The three primary vendors Boston Scientific, Medtronic and St. Jude Medical offer dissectors to help in paddle placement.  The first two manufacture blunt peel-pack hockey stick style elevators, while St. Jude reps typically carry 1cm Aesculap malleable brain retractor blades.  All three are effective at clearing the epidural space, however I recommend sharp dissection of this band to avoid cord compression.

When I encounter the Dorsal Median Band, my preferred technique is to perform a second laminectomy above the initial one.  I then undercut the two sites and occassionally dissect with a Penfield #3 to dissect the epidural space.  Inevitably this technique is much quicker than repeated attempts at blunt dissection and multiple passes which are a potential source of cord trauma.

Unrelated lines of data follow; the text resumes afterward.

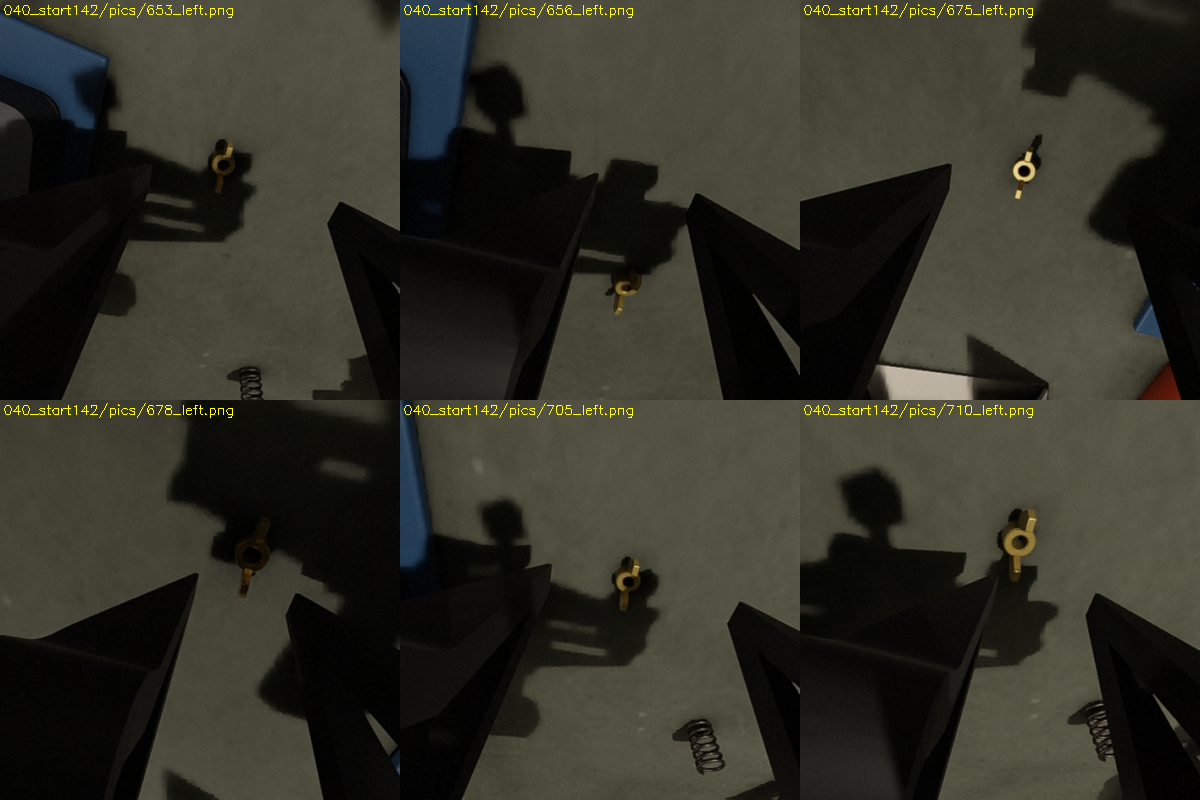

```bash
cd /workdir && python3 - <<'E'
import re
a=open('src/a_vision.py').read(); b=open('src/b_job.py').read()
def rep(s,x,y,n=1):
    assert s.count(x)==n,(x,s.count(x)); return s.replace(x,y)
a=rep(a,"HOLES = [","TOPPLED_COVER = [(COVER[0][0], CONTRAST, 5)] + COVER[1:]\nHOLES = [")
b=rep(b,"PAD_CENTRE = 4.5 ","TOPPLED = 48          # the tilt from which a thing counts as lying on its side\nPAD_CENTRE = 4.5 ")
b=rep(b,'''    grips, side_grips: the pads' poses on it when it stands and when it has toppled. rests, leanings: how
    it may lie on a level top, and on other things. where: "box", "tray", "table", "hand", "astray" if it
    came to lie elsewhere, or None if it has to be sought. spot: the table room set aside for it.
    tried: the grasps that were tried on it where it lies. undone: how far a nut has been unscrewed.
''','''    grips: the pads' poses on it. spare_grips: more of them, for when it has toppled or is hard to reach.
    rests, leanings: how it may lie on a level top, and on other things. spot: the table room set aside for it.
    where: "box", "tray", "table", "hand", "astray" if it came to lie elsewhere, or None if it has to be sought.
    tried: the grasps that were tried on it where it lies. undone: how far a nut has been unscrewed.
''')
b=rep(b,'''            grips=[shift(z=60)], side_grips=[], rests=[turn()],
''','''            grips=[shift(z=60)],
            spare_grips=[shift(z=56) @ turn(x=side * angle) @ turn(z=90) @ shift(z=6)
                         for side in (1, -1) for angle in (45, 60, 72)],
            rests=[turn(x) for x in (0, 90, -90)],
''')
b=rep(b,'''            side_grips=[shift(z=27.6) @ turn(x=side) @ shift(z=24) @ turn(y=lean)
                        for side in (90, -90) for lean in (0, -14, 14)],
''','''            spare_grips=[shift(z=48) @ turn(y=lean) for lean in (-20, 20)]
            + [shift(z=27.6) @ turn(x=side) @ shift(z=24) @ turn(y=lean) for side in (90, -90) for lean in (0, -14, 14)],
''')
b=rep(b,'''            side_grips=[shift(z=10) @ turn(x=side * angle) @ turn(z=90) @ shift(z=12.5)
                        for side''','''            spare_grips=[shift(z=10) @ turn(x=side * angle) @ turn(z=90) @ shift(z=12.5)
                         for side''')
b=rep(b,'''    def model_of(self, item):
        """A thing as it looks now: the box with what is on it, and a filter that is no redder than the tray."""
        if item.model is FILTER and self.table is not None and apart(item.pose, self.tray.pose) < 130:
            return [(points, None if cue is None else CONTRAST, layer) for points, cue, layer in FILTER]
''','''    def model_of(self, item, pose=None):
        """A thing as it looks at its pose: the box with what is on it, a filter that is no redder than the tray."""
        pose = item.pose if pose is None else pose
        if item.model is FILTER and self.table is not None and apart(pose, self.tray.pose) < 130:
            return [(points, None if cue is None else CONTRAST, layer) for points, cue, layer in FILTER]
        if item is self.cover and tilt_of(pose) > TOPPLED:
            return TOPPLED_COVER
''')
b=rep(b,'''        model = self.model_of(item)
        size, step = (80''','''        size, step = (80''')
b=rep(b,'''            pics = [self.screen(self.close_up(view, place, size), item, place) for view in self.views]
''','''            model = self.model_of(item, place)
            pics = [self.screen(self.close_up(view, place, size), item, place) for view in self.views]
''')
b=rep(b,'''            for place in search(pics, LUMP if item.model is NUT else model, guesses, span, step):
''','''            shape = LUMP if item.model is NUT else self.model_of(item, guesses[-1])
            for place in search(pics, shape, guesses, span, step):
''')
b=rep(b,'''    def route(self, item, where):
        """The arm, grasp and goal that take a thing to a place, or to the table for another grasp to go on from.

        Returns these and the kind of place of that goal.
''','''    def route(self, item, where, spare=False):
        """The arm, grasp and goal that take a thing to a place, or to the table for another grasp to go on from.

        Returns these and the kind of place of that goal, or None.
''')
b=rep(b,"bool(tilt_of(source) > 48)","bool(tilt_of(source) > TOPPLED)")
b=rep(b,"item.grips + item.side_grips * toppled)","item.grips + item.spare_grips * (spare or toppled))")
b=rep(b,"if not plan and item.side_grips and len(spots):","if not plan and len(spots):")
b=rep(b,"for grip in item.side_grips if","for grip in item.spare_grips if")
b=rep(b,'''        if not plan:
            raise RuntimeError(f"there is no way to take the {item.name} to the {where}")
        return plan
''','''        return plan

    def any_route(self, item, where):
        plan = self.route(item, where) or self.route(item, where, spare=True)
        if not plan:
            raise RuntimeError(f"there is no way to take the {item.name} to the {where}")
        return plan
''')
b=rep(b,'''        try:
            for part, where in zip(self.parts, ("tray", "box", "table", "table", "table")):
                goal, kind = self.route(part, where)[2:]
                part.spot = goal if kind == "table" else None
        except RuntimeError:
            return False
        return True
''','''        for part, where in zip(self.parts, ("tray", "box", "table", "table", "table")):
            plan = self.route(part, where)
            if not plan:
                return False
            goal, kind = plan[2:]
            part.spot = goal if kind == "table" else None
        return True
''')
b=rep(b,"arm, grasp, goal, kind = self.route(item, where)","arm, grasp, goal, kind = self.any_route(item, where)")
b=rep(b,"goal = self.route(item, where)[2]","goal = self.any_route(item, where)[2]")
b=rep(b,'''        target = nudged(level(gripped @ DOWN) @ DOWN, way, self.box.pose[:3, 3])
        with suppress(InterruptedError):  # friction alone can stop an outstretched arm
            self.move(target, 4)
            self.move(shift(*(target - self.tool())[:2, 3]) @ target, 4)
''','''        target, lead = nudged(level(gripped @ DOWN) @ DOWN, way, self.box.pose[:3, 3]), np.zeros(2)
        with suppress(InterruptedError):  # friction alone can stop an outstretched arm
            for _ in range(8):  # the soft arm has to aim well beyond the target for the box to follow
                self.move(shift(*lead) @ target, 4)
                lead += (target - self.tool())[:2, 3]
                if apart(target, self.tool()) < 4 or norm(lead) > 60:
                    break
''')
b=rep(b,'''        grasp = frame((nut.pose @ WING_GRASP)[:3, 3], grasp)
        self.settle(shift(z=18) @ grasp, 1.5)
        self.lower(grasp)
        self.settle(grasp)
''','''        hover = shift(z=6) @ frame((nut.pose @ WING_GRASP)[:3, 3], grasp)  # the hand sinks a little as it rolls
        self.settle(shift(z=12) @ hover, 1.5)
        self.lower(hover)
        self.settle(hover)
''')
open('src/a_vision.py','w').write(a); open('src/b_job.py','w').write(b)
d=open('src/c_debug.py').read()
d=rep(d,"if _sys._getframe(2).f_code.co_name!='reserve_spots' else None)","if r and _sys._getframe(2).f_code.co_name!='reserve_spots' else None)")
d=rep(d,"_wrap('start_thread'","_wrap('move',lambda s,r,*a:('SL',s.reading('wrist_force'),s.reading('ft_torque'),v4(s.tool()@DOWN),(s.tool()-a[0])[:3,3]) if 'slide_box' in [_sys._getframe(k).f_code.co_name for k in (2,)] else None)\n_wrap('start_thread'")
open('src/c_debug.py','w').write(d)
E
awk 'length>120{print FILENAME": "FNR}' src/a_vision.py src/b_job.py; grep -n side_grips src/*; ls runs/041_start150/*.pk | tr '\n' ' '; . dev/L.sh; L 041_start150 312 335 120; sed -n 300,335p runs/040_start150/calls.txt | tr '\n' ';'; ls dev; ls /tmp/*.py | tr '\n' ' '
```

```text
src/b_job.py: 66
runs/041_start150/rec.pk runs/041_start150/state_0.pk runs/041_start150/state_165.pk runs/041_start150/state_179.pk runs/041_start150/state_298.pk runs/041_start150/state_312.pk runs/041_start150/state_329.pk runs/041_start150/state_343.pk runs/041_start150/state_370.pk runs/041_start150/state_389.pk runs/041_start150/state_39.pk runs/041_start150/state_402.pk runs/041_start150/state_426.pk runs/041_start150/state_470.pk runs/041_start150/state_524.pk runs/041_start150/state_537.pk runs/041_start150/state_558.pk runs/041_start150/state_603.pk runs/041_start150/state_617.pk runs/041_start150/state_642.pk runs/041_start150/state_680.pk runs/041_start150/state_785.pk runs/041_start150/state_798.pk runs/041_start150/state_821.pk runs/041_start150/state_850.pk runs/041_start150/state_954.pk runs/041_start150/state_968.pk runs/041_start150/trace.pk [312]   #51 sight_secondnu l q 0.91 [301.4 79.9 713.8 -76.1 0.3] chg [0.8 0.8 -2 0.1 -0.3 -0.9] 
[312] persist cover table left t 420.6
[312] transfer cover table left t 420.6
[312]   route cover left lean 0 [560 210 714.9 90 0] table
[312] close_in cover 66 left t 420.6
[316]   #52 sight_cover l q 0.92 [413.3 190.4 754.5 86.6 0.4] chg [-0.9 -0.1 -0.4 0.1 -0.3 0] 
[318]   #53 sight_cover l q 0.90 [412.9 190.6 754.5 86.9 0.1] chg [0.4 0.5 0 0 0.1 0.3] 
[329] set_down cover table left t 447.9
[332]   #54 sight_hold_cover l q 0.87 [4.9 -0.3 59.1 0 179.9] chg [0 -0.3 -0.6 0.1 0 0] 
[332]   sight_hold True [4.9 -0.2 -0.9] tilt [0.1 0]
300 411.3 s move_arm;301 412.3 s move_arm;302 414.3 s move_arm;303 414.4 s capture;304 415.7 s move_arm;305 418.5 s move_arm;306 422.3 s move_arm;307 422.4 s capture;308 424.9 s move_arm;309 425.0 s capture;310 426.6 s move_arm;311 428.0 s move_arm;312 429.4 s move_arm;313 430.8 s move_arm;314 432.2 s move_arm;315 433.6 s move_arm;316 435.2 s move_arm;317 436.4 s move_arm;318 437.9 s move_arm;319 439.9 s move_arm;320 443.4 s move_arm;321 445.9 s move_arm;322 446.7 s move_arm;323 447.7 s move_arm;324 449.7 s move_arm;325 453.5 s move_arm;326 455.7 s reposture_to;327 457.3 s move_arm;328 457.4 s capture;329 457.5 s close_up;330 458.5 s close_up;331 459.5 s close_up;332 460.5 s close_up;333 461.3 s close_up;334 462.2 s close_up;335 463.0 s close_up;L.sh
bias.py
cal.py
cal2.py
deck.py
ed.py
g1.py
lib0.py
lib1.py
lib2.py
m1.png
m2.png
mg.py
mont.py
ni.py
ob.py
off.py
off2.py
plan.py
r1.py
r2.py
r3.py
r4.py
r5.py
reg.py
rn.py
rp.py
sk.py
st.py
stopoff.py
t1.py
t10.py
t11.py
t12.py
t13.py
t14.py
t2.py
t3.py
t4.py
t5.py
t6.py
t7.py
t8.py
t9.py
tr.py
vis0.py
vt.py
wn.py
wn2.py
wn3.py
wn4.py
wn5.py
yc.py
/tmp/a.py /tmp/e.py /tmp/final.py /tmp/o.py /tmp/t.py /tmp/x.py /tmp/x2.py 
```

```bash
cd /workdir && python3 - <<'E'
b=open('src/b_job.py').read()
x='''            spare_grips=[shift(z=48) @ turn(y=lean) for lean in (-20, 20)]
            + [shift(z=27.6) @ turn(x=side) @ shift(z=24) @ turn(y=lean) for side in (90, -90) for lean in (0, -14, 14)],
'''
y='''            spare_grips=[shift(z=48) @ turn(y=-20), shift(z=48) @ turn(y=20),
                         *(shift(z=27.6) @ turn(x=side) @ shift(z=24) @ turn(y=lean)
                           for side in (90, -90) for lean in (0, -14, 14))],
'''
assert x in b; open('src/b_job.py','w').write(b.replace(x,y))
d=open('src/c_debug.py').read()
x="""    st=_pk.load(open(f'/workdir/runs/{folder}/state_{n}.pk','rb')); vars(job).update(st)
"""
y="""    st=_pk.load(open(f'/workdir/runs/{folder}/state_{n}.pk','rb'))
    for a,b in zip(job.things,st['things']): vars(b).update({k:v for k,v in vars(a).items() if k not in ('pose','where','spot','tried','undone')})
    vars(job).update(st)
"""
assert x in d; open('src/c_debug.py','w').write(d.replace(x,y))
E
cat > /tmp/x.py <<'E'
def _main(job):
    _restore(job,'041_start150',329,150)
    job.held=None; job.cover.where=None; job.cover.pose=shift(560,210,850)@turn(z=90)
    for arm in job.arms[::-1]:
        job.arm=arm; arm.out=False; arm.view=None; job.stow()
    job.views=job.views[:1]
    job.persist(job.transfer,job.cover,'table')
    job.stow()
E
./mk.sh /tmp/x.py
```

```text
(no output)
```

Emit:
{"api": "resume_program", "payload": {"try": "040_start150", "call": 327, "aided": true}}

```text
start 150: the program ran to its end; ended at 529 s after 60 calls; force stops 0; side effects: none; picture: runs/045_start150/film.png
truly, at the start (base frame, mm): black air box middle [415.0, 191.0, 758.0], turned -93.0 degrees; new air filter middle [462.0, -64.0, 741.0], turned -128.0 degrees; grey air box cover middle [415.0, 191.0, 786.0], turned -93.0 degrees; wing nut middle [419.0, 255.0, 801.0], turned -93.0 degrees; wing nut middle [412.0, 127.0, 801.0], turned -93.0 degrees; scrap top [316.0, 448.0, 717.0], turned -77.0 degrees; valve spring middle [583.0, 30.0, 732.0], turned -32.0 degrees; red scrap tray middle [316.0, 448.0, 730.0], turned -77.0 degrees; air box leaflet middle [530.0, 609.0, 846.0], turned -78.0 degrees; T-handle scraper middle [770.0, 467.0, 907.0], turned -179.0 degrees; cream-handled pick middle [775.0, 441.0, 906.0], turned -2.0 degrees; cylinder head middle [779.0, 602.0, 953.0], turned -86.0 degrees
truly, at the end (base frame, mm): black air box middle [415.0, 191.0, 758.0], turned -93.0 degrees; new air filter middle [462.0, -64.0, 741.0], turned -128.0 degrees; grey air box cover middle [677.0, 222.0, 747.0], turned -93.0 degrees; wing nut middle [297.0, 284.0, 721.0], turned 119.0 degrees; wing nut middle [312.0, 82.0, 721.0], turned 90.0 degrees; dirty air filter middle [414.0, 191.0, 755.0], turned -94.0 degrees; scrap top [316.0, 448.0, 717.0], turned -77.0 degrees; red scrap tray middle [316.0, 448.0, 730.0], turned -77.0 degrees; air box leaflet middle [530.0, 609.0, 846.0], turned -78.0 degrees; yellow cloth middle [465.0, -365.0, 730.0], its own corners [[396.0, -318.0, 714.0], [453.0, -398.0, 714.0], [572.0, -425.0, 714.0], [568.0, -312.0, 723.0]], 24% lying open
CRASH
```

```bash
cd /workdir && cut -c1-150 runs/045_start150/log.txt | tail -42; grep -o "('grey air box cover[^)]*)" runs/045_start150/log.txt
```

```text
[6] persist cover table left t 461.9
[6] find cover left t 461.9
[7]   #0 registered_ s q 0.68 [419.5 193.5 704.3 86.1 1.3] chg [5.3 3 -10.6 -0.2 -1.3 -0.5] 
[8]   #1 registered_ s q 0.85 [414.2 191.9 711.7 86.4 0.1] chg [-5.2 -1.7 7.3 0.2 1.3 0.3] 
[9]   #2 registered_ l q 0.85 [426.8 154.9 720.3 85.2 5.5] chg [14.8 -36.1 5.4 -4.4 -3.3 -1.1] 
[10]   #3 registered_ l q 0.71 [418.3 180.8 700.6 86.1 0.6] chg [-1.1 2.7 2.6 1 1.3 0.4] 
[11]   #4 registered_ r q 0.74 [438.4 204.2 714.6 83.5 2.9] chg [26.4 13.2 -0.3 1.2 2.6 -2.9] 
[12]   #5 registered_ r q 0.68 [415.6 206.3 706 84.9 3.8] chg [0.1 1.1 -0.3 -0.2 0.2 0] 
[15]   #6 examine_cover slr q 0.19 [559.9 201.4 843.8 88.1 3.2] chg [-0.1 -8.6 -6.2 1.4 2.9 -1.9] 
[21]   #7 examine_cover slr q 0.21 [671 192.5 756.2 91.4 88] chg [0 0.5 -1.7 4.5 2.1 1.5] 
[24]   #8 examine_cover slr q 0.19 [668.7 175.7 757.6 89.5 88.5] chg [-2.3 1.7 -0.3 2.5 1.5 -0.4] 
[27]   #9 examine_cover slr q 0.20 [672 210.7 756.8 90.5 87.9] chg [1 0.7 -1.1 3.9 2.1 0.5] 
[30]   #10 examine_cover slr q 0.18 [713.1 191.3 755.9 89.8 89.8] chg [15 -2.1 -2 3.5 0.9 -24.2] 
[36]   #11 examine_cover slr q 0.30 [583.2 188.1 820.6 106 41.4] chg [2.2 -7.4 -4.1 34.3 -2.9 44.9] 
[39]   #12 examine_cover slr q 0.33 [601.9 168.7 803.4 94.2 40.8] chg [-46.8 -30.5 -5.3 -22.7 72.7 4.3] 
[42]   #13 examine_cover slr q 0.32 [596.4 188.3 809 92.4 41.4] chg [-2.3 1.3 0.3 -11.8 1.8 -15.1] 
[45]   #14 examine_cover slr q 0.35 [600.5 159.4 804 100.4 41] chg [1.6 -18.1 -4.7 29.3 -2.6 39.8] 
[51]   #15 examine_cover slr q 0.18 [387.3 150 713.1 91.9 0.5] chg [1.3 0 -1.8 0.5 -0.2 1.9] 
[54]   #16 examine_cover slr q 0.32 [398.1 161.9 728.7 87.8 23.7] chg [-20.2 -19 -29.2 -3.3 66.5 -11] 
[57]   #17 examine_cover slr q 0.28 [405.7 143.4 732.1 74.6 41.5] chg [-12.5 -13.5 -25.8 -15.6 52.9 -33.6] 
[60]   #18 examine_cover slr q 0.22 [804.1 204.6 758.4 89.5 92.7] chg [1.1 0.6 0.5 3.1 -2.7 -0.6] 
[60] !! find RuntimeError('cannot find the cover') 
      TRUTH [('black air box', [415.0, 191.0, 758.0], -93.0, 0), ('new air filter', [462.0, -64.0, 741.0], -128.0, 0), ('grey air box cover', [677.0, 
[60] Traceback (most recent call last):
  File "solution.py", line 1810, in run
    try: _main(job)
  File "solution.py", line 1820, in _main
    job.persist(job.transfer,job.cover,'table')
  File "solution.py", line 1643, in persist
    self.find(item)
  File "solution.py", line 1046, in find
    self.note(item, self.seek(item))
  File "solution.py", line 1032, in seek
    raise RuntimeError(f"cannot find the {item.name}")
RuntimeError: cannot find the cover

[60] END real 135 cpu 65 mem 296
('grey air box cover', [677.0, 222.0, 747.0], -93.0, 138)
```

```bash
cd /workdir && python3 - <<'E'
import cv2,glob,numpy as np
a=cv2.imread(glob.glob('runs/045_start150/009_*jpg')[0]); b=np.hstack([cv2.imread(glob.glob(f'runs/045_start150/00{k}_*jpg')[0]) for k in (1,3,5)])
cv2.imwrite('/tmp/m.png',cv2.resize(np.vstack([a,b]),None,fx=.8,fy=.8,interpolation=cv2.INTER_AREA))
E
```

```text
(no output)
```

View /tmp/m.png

Retained percutaneous lead – fractured

Retained lead Lat1 Retained lead Lat2  Retained lead AP1

This case came from a very experienced trialing physician who could not remove the previously placed St. Jude trial lead.  He called me when the lead broke three inches from skin insertion after attempting to pull it out in the post-op clinic.  He tried numerous positions with the patient flexing and extending, but the lead would not withdraw.  I instructed him to pull the lead as much as he could then thorough prep the insertion point and cut the lead with sterile scissors.  Then the presumably sterile remainder would withdraw into the wound and the tract would close.  The patient was kept on antibiotics and taken to the operating room on week later for retrieval and permanent implantation.

Retained lead AP2

The lead was harvested from a skin incision over the remaining tail and withdrawn.  The lead was pinched in the lateral portion of the interlaminar space adjacent to the facet.  A Penta paddle was placed at the previous target level and patient tolerated the procedure well.